Mrs Struthers reverse-aged in front of our eyes. The wrinkles I’d thought were age
turned out to be ground-in worry, and her arthritis began responding to treatment.
I remember one afternoon walking in on her and Theo practising a dance from the show.
I watched them moving together around the room, and for a moment I could imagine
what she was like when she was young. It was possible to believe she had once laughed
and danced and felt beautiful.

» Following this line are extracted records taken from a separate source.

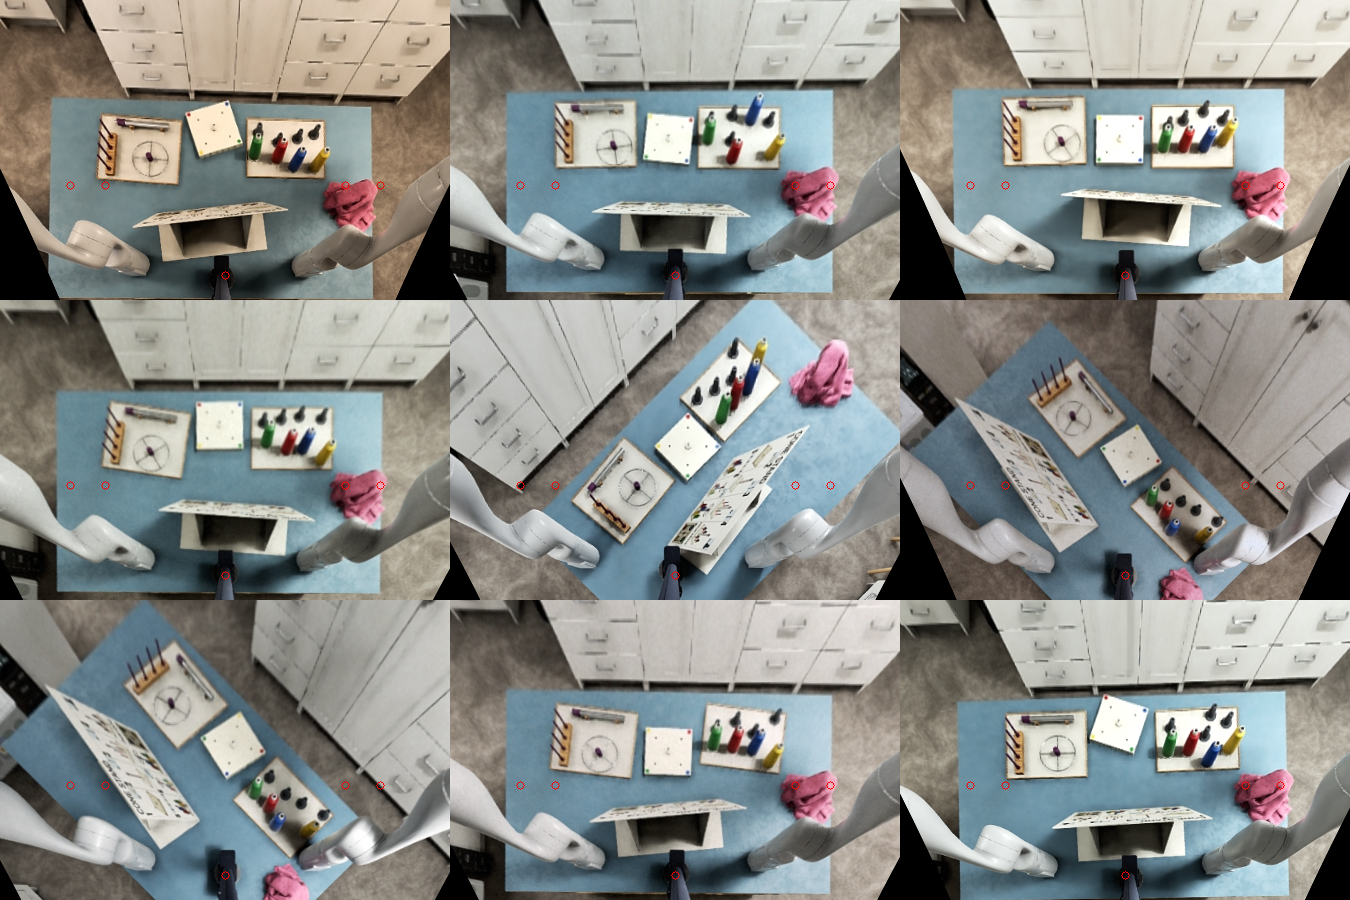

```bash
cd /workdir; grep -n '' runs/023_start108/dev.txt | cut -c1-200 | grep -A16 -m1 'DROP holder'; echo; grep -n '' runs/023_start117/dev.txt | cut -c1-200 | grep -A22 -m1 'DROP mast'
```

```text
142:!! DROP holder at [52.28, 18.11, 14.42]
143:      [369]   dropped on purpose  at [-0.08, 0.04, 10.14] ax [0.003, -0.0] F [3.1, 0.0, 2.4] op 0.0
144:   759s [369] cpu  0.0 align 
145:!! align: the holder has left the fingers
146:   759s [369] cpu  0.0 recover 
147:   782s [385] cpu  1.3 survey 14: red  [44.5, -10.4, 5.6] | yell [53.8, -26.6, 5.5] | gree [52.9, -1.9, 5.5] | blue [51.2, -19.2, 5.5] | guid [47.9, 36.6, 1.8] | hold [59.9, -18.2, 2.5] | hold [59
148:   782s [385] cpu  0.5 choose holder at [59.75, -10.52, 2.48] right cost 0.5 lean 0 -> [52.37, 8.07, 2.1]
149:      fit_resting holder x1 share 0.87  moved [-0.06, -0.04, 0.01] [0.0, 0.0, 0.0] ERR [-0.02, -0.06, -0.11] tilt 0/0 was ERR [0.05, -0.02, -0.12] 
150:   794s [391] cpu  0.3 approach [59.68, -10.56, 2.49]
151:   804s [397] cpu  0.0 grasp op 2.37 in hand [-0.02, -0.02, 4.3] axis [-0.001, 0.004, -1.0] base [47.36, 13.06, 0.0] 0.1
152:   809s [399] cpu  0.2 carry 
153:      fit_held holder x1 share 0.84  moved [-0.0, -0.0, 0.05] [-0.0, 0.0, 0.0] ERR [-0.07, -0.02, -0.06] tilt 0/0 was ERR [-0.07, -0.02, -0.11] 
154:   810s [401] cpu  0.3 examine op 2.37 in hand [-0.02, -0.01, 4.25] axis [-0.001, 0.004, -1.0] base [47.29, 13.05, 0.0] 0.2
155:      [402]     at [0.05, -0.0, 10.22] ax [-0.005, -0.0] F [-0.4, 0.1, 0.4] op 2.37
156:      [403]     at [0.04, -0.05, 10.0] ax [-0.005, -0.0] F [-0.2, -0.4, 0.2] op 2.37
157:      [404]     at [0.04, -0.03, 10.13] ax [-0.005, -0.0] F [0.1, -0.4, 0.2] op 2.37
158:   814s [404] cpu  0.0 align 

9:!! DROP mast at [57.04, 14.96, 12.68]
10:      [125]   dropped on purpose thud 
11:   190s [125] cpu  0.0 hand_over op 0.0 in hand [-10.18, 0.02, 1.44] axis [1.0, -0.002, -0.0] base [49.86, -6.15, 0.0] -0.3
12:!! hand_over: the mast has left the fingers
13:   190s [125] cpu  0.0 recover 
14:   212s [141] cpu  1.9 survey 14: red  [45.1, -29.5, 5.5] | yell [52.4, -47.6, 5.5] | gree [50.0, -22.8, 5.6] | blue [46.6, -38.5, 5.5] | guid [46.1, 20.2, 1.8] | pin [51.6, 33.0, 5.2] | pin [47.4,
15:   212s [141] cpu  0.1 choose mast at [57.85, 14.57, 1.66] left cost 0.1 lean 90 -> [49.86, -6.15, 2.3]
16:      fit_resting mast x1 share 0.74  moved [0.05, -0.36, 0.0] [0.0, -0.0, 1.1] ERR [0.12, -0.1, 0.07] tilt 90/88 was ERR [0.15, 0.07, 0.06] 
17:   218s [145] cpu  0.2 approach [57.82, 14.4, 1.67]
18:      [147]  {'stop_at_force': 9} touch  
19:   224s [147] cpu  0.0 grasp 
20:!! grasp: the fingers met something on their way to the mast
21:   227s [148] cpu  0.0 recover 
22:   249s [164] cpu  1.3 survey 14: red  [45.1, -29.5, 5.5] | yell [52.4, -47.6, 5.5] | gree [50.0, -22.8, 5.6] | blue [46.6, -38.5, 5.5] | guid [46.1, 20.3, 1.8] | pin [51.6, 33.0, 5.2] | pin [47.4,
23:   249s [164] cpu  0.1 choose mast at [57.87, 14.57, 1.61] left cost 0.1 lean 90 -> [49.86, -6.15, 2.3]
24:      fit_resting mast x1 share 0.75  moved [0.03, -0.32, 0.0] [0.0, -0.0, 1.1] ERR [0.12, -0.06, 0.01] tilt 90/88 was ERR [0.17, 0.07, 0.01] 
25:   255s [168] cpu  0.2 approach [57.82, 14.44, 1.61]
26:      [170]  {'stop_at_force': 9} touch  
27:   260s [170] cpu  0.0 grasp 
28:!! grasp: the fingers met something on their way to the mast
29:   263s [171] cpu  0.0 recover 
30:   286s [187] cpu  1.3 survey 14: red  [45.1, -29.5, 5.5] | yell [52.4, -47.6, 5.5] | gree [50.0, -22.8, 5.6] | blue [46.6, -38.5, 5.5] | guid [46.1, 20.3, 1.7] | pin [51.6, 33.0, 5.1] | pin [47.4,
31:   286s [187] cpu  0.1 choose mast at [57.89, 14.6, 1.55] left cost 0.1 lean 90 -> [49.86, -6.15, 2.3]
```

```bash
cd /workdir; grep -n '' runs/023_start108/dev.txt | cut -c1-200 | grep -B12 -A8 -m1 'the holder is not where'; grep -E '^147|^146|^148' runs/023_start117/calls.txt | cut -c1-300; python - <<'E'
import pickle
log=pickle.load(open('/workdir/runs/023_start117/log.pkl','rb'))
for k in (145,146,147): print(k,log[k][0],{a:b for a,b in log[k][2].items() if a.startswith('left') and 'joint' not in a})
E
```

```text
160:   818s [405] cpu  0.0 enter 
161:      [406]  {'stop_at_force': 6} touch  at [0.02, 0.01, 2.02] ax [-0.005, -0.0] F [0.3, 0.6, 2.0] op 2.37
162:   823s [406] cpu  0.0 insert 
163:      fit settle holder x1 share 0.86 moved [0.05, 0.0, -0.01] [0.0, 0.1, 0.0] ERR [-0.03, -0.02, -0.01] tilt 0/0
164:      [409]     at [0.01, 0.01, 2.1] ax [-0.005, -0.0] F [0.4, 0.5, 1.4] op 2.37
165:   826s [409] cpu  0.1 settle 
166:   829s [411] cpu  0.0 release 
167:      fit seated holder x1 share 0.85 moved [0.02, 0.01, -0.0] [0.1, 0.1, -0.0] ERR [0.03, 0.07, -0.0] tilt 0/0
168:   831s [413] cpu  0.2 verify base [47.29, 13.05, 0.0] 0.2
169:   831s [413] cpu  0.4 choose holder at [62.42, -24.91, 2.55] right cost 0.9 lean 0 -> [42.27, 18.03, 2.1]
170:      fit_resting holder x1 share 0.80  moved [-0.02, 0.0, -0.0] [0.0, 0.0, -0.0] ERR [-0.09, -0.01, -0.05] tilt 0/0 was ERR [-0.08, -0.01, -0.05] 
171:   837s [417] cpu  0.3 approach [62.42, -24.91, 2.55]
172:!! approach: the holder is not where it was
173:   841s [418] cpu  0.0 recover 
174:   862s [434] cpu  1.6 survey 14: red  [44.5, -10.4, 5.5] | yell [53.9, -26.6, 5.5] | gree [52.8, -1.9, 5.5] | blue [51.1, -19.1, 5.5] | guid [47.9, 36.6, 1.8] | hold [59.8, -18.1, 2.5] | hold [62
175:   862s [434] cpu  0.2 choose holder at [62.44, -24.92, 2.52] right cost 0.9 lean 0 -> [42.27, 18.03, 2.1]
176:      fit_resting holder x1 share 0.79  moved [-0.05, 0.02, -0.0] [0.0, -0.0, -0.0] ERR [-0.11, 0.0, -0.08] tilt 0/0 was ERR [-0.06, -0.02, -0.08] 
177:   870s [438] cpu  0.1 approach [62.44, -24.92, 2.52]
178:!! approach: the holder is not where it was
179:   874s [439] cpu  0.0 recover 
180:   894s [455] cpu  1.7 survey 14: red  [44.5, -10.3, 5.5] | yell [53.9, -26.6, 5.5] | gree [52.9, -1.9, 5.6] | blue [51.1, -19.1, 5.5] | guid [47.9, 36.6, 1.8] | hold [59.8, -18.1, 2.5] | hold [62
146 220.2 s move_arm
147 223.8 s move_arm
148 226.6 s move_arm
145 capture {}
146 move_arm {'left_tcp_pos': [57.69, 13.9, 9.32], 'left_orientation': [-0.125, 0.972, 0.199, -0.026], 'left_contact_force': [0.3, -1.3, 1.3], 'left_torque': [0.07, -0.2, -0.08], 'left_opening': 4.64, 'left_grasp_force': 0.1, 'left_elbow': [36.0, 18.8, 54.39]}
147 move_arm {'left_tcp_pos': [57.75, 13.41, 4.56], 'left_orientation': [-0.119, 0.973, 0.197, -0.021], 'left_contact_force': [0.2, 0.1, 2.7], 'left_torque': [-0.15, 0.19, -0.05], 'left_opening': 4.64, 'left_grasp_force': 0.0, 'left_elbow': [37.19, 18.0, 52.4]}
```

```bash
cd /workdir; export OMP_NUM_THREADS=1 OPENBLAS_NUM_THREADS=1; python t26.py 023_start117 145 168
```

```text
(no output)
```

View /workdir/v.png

I wondered then what had happened to her, how she’d
ended up with us. I didn’t ask.
    ‘Acting provided what athletics hadn’t. It made Theo whole again, by making him better
than everybody else in the room. Somewhere in the past, Mum and Dad had managed to
convince us we were special. I suppose they were trying to establish our confidence.
They didn’t guess they were feeding us a belief that would become our addiction.
    ‘The show was about a boy who’d created an imaginary friend. That was Theo, co-starring
with a hologram of himself. That’s probably how he got the part. Mr Watts was the
sort of drama teacher who had all the theory but no feel for the actual art of it.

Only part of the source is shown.